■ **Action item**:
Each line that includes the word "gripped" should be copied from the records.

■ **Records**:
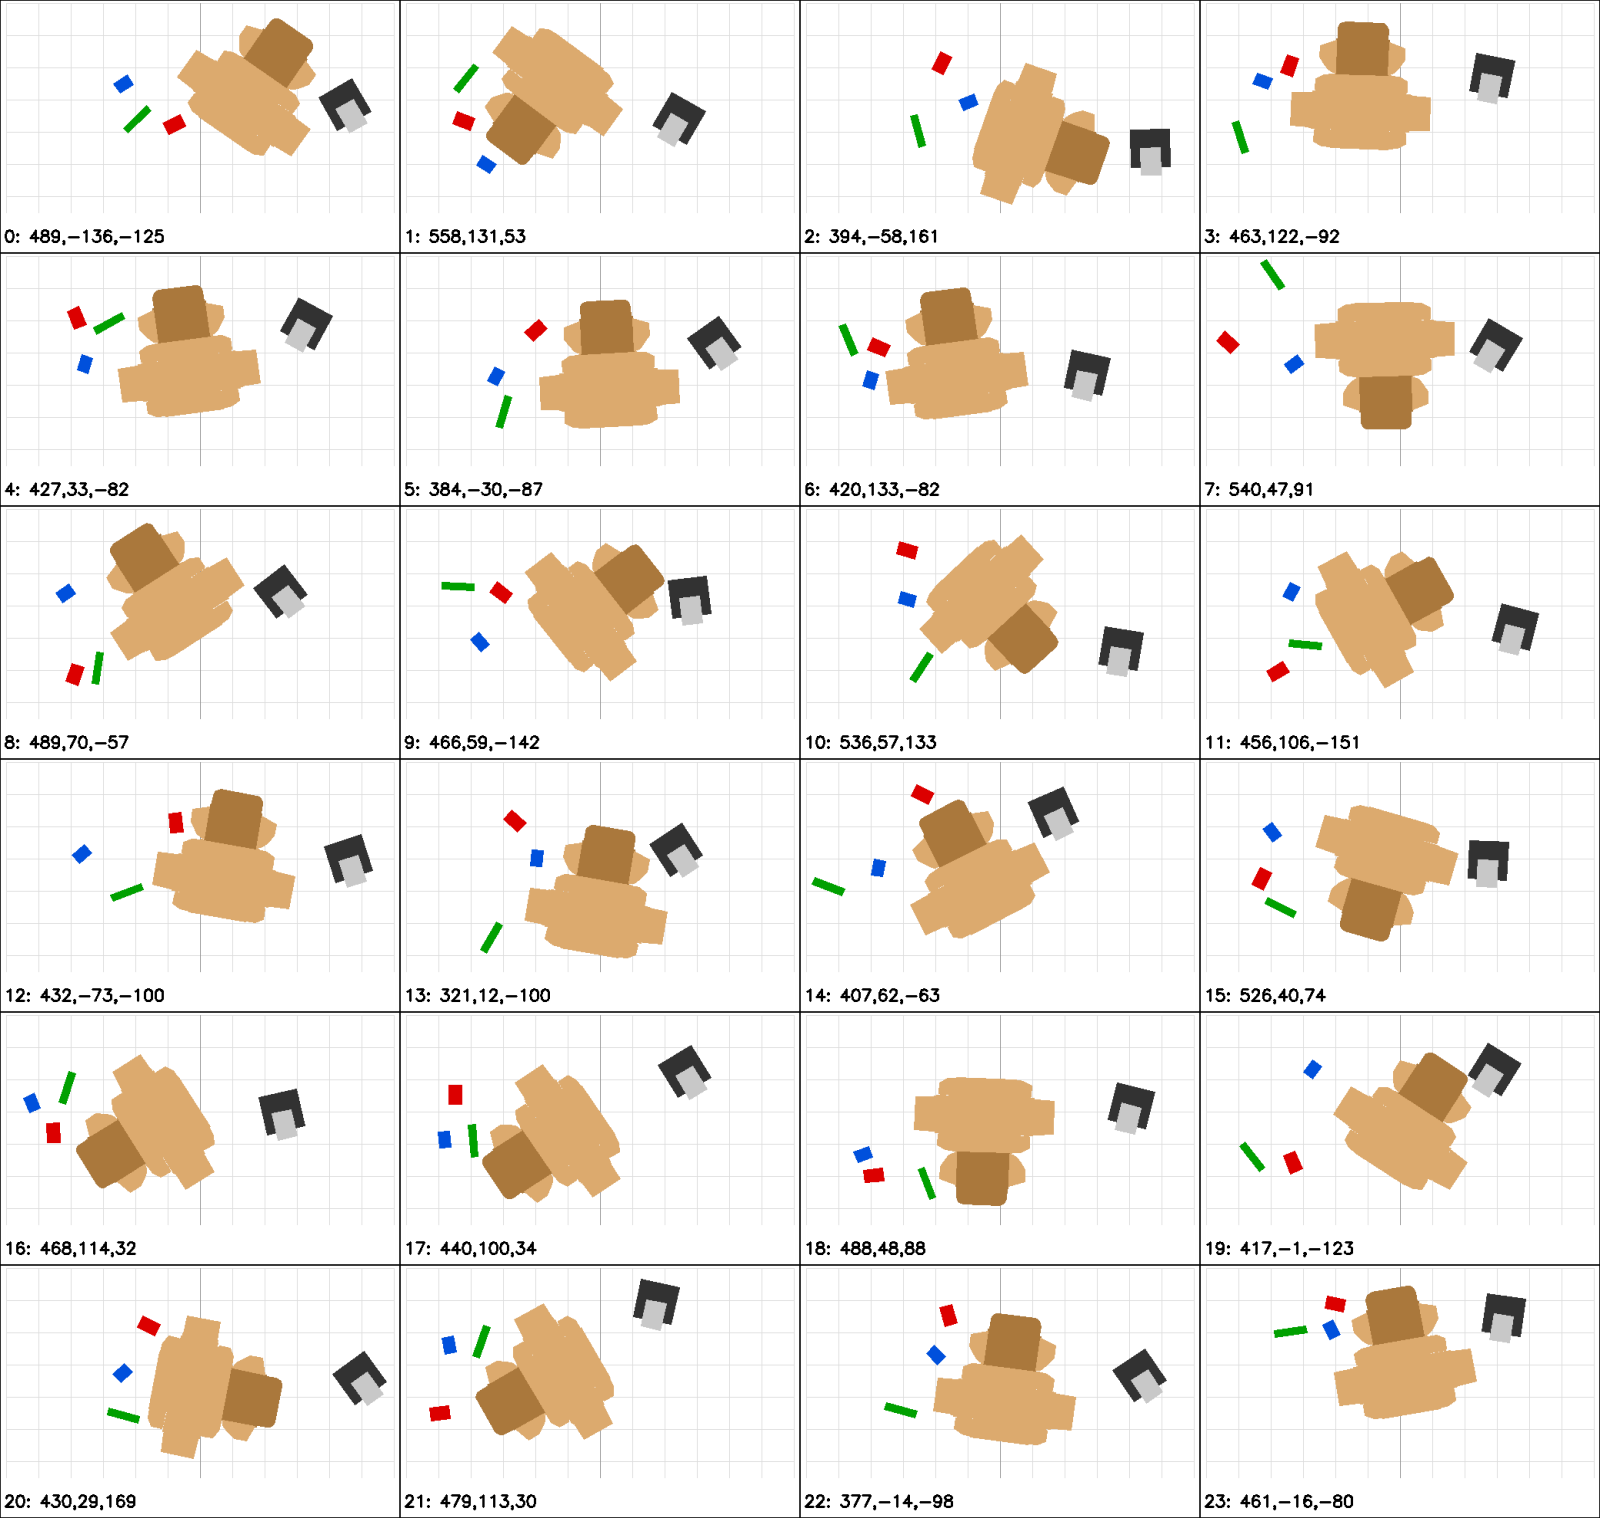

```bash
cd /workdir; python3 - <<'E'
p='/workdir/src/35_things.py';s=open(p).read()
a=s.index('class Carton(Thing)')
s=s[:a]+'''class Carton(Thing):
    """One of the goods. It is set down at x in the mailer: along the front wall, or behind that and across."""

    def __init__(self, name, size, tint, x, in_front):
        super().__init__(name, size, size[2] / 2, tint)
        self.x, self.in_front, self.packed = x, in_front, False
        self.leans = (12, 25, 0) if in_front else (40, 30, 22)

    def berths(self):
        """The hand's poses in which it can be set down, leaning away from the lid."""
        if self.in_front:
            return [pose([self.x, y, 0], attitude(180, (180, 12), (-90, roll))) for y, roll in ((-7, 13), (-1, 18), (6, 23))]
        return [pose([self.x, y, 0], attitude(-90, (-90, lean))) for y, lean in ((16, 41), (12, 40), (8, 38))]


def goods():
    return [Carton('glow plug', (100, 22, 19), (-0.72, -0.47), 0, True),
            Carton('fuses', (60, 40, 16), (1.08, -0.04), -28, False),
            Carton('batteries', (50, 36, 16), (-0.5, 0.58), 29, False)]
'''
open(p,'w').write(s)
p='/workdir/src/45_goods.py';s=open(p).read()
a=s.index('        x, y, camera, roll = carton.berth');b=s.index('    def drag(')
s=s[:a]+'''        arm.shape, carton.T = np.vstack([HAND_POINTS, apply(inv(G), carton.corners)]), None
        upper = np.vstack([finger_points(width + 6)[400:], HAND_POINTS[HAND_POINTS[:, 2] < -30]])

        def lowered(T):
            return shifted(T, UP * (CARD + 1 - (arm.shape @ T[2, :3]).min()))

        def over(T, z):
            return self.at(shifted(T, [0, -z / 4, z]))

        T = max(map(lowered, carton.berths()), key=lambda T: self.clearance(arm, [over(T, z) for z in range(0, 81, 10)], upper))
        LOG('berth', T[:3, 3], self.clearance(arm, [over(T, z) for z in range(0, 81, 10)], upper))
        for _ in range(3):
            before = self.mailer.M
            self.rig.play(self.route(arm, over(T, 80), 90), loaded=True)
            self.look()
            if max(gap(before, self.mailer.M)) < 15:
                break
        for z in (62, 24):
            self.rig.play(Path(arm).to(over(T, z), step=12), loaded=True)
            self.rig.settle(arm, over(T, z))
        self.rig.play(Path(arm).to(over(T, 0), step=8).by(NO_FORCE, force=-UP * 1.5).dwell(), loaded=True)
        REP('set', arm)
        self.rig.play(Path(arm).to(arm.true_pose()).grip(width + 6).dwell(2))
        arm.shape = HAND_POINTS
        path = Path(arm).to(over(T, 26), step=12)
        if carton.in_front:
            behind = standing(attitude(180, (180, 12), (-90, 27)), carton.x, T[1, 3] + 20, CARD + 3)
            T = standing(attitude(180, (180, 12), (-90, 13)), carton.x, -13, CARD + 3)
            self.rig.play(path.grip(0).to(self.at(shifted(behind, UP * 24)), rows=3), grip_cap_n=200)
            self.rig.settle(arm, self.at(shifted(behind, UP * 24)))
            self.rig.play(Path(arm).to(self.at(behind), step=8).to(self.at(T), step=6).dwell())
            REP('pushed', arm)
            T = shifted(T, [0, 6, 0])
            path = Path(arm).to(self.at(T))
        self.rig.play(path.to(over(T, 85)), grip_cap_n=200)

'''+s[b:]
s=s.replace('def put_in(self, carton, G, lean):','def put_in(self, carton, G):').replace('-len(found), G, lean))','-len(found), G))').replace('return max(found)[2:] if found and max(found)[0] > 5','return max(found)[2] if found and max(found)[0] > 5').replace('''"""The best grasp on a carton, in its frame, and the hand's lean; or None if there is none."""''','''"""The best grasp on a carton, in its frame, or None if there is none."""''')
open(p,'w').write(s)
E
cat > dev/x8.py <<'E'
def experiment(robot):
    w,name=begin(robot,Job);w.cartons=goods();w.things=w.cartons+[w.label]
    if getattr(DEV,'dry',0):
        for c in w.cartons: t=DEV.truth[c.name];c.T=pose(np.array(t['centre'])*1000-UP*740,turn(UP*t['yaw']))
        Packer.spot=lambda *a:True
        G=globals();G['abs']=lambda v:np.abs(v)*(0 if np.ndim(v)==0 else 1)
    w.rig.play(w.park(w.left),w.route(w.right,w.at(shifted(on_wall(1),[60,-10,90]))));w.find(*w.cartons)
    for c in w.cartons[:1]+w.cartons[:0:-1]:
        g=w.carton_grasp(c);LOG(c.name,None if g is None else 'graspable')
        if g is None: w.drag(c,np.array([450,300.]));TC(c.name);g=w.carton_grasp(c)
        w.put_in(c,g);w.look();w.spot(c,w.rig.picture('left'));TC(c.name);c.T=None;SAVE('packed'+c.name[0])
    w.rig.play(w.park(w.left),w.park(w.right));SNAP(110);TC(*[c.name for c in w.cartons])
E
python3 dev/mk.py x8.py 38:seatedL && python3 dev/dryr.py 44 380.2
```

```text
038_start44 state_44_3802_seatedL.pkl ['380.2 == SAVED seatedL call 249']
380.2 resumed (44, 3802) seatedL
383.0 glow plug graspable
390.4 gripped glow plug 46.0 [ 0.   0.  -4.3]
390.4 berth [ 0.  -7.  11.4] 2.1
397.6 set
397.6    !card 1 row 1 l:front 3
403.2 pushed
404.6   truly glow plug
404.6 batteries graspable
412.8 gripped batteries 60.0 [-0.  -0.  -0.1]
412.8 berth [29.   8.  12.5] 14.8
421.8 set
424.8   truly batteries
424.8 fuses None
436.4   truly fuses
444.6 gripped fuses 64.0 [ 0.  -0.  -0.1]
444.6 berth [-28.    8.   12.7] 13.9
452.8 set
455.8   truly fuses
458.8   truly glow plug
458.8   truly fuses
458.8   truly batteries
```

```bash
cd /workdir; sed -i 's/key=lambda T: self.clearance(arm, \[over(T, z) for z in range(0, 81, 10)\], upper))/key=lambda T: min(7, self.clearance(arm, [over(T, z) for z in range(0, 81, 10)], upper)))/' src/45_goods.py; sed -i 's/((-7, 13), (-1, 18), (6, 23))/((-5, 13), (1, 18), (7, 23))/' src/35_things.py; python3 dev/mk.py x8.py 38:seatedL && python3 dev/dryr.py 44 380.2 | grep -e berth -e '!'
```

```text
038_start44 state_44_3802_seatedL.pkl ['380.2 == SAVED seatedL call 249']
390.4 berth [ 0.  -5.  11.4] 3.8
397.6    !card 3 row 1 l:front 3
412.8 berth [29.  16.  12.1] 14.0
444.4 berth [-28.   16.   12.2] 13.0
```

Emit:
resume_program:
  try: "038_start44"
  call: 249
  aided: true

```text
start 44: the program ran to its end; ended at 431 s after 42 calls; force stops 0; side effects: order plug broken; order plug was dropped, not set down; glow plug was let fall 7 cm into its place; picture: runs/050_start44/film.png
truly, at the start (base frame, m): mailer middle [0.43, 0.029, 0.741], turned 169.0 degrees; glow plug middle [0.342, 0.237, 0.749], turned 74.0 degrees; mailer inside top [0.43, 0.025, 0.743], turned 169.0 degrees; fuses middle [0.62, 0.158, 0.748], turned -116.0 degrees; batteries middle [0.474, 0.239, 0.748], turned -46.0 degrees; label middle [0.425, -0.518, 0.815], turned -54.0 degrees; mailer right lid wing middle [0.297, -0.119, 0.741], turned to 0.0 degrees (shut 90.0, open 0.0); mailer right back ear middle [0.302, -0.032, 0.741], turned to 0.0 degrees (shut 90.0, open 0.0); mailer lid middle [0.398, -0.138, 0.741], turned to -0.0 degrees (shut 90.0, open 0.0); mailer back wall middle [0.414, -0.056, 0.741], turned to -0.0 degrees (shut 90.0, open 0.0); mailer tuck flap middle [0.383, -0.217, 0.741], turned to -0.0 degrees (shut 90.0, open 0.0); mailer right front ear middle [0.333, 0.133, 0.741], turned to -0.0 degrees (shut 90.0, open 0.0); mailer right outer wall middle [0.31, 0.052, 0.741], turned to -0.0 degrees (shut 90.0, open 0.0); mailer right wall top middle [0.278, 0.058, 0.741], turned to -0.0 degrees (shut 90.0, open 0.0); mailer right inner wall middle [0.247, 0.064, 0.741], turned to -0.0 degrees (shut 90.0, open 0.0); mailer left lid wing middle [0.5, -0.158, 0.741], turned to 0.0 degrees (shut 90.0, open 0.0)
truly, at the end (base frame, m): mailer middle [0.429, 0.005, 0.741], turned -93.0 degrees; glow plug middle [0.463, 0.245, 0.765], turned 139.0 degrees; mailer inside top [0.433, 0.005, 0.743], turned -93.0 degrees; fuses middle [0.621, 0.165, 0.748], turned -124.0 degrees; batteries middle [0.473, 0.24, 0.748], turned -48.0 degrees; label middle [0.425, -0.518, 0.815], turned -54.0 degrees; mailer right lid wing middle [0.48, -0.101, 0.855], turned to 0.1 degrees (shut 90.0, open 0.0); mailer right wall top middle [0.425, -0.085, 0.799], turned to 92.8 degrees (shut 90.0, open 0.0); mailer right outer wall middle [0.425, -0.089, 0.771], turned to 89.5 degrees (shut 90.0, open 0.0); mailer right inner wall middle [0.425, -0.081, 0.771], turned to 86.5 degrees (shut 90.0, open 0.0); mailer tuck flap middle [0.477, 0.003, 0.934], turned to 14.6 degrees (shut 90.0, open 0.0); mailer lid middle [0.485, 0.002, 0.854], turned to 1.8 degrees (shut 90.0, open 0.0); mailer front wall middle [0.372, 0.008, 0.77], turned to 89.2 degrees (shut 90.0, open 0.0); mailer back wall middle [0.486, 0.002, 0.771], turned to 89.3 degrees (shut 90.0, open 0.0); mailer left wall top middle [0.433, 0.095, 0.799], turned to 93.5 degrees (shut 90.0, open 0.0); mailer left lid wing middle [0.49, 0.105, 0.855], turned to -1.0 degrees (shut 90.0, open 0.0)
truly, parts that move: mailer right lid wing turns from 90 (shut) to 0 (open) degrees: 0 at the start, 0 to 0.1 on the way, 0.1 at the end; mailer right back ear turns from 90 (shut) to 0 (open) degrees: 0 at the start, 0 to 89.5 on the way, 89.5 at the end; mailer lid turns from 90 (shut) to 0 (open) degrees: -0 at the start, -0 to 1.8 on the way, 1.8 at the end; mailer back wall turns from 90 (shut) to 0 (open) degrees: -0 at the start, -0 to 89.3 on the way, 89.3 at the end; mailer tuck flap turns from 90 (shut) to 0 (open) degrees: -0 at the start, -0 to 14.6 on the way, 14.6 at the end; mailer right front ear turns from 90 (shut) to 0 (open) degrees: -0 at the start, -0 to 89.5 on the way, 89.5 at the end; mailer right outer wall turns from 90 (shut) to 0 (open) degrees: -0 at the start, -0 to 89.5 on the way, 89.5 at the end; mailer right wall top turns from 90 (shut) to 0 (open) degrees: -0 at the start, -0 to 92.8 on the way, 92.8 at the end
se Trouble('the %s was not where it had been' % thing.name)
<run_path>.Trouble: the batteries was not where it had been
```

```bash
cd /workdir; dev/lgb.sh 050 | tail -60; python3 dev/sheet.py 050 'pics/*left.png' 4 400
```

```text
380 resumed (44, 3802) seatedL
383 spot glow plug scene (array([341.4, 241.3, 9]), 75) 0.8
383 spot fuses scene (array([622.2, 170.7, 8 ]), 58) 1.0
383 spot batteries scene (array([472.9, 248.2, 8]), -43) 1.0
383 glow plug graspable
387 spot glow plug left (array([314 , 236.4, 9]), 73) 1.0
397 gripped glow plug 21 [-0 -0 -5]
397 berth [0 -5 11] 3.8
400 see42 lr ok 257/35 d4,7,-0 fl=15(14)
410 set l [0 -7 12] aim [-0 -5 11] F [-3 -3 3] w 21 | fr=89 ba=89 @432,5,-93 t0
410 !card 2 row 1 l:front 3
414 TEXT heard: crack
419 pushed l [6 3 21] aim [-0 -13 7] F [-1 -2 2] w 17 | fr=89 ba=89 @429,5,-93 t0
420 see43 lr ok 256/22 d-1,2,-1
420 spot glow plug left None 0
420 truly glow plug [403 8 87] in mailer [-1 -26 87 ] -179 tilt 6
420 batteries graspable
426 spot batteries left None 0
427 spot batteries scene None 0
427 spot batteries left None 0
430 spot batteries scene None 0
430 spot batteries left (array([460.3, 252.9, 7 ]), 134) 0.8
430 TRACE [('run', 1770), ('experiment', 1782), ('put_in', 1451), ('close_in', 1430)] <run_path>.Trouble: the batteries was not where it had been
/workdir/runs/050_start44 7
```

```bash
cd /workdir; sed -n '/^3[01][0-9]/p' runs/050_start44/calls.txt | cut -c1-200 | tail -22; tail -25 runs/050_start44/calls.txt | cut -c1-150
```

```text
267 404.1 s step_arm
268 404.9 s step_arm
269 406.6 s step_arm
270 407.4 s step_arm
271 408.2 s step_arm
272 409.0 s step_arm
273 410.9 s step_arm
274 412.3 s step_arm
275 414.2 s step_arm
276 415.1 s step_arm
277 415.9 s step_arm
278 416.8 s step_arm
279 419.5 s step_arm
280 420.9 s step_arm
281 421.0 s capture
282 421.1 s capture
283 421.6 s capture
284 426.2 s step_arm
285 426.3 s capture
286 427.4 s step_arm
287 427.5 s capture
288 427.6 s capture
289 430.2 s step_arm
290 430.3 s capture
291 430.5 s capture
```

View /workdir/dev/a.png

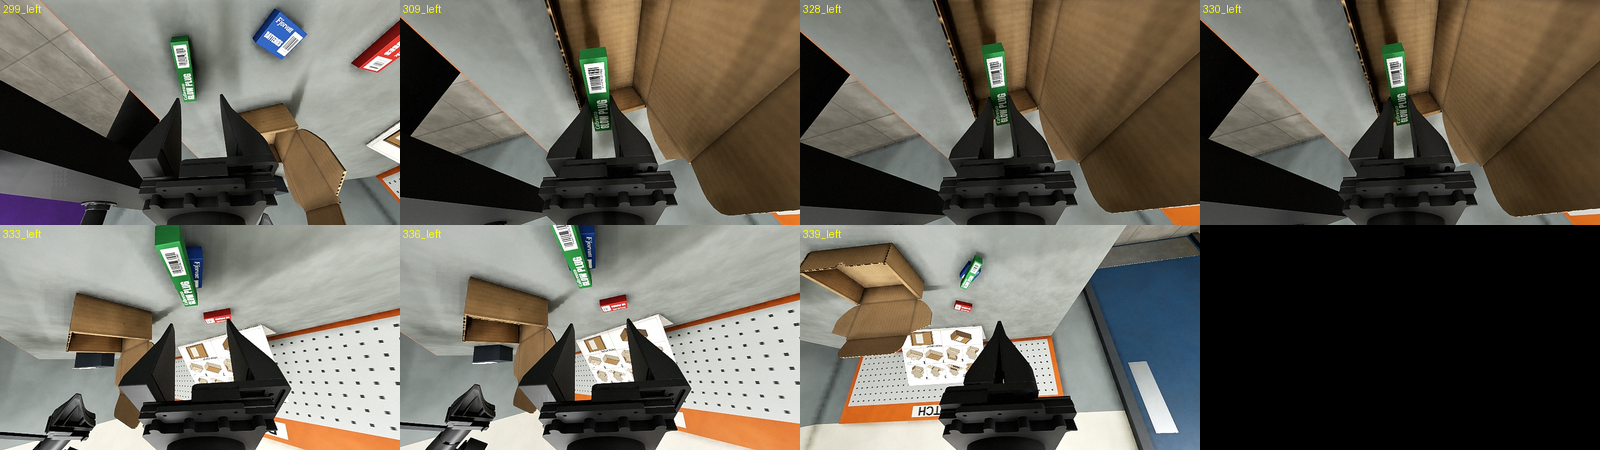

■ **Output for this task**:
390.4 gripped glow plug 46.0 [ 0.   0.  -4.3]
412.8 gripped batteries 60.0 [-0.  -0.  -0.1]
444.6 gripped fuses 64.0 [ 0.  -0.  -0.1]
397 gripped glow plug 21 [-0 -0 -5]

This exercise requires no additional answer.